Making it easier for start-ups to raise funds, regulator Sebi today notified a new set of listing norms for such entities, including e-commerce ventures, on a separate platform of domestic stock exchanges.
The new norms provide significant relaxations in the disclosure requirements, while Sebi has also relaxed its delisting, takeover and Alternative Investment Fund regulations for such new-age entities engaged in IT, data analytics, intellectual property, bio-technology or nano-technology like activities.
The extensive changes in Sebi regulations would allow such entities to get listed on the separate Institutional Trading Platform of the stock exchanges such as BSE and NSE and are aimed to encourage the Indian start-ups and entrepreneurs to remain within the country rather than moving abroad for funds.
However, the new platform would be open to only institutional investors and HNIs, as Sebi feels that small retail investors need to be safeguarded against a higher level of risks associated with this platform.
Sebi has kept the minimum trading lot and the minimum application size at Rs 10 lakh so that only sophisticated and large investors come in.
The companies can, however, graduate to the main platform later and the small investors can also invest at that time.
There are expectations that a large number of start-ups are already looking to tap this platform and the industry estimates suggest that the total funds to be raised by such entities can run into billions of dollars as it would be mostly the large investors who would be allowed on this platform.
Sebi chairman U K Sinha had recently told PTI that such companies might lack a profitability track-record, but many of them have huge potential to become highly profitable.
The relaxations include removal of caps on the money spent by such companies on publicity and advertisements as they need to spend much more for such purposes.
There is also a significant likelihood that many of these companies would eventually become eligible in a few years for listing in the main market, thus enabling even the retail investors to participate directly in their growth story, the Sebi chief had said.

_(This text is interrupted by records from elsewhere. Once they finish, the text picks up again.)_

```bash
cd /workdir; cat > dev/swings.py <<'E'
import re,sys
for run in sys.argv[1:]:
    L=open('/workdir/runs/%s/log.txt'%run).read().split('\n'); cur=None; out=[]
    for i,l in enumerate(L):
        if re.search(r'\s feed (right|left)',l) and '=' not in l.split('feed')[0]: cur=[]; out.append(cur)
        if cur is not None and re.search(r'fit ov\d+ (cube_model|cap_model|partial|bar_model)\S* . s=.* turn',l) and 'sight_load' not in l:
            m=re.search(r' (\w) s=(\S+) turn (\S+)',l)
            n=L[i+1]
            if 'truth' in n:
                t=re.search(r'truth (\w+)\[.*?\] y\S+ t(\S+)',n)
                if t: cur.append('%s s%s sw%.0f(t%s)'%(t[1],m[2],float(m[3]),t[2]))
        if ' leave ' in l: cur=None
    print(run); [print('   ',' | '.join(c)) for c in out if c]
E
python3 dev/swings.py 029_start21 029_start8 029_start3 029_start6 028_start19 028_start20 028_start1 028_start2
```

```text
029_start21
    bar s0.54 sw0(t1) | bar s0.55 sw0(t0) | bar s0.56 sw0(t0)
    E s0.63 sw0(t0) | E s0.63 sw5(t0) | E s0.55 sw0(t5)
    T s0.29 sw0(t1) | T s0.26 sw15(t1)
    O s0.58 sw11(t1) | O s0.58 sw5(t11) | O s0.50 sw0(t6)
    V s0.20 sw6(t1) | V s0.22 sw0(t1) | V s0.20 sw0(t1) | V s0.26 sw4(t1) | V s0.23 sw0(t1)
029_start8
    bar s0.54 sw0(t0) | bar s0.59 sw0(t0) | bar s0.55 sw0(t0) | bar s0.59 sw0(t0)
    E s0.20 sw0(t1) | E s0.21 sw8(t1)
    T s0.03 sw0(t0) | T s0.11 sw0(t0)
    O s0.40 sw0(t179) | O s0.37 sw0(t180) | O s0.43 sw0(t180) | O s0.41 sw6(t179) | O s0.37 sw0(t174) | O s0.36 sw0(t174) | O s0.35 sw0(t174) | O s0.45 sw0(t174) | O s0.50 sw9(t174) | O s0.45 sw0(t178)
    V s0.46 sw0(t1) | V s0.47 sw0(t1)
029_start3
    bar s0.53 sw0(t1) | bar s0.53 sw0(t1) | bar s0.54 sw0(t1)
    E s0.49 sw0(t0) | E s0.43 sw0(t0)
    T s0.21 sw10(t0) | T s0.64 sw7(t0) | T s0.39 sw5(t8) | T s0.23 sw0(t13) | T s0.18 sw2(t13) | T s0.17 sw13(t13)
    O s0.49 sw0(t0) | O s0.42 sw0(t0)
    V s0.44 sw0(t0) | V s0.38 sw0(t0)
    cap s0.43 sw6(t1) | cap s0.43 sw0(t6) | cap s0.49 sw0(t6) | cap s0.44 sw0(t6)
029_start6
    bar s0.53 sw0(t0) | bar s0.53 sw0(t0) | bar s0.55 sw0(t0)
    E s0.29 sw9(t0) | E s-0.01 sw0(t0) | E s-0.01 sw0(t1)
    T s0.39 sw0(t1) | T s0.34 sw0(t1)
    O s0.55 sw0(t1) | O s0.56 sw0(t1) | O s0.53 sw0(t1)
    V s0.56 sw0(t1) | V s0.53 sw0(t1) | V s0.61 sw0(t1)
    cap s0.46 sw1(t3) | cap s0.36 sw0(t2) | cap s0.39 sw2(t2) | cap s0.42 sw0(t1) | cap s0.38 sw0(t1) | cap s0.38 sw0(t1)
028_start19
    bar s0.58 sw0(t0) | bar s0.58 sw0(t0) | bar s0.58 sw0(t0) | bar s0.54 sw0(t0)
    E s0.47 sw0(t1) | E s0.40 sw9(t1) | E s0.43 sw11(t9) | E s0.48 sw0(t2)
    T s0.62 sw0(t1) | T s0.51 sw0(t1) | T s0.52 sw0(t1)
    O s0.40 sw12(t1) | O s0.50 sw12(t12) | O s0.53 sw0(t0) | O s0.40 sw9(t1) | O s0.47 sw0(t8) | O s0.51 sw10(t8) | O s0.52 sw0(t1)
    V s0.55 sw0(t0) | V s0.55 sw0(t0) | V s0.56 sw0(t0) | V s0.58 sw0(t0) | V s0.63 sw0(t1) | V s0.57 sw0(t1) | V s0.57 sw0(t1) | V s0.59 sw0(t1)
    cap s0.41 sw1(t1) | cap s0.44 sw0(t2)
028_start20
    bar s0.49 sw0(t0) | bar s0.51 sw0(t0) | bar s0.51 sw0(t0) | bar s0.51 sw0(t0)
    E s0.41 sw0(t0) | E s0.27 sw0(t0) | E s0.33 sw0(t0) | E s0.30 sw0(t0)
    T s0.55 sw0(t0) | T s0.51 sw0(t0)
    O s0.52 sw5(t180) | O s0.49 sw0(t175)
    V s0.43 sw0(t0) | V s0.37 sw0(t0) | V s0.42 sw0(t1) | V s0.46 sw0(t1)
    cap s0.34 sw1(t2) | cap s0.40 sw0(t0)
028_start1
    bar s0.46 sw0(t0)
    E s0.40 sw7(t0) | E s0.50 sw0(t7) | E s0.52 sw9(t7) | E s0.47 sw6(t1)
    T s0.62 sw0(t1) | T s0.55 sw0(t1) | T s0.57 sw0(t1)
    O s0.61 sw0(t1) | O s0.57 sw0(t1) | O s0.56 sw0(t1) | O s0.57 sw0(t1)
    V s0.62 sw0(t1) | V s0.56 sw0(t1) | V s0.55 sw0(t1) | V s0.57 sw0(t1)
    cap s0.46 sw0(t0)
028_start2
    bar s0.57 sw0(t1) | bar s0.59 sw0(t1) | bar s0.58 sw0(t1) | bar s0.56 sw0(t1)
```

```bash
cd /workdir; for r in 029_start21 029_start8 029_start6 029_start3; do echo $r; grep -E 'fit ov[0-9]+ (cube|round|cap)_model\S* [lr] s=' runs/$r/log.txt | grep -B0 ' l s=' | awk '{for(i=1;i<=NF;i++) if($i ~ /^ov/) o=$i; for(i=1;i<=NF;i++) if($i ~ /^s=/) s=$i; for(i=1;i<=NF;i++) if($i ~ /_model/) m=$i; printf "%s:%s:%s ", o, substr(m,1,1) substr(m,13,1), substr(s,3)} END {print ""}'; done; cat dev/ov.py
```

Asked about his expectations for response to the new platform, Sinha said, “Their feedback is very positive… I am hopeful that many of these companies, which were being approached by Singapore and New York exchanges earlier, would come and list here.
For their listing, Sebi has also relaxed the mandatory lock-in period for promoters and other pre-listing investors to six months, as against three years for other companies.
Besides, the disclosure requirements for these companies have been relaxed.
At least 25 per cent of their pre-issue capital would need to be with institutional investors for technology start-ups, while this requirement would be 50 per cent for companies from other areas.
Institutional investors along with family trusts, systematically important NBFCs and intermediaries registered with Sebi — with minimum net worth of Rs 500 crore — would be allowed to access the Institutional Trading Platform (ITP).
Non-institutional investors, excluding retail individual investors, can also tap this platform.
The entity would have to list its securities on the recognised stock exchange within thirty days of getting approval from Sebi.
Provisions relating to minimum public shareholding would not be applicable to entities listed on institutional trading platform without making a public issue.
With regard to exit rules, Sebi said the entity whose securities are listed on the ITP platform may exit from such platform in case its shareholders approve such exit by passing a special resolution via postal ballot where 90 per cent of the total votes and the majority of non-promoter votes should be in favor of such move.
“No entity promoted by promoters and directors of an entity delisted… shall be permitted to list on ITP platform for a period of five years from the date of such delisting, provided that the provisions of this regulation shall not apply to another entity promoted by the independent directors of such a delisted entity,” Sebi noted.
The start-ups listed on the institutional trading platform can migrate to the main board after expiry of three years by meeting certain guidelines.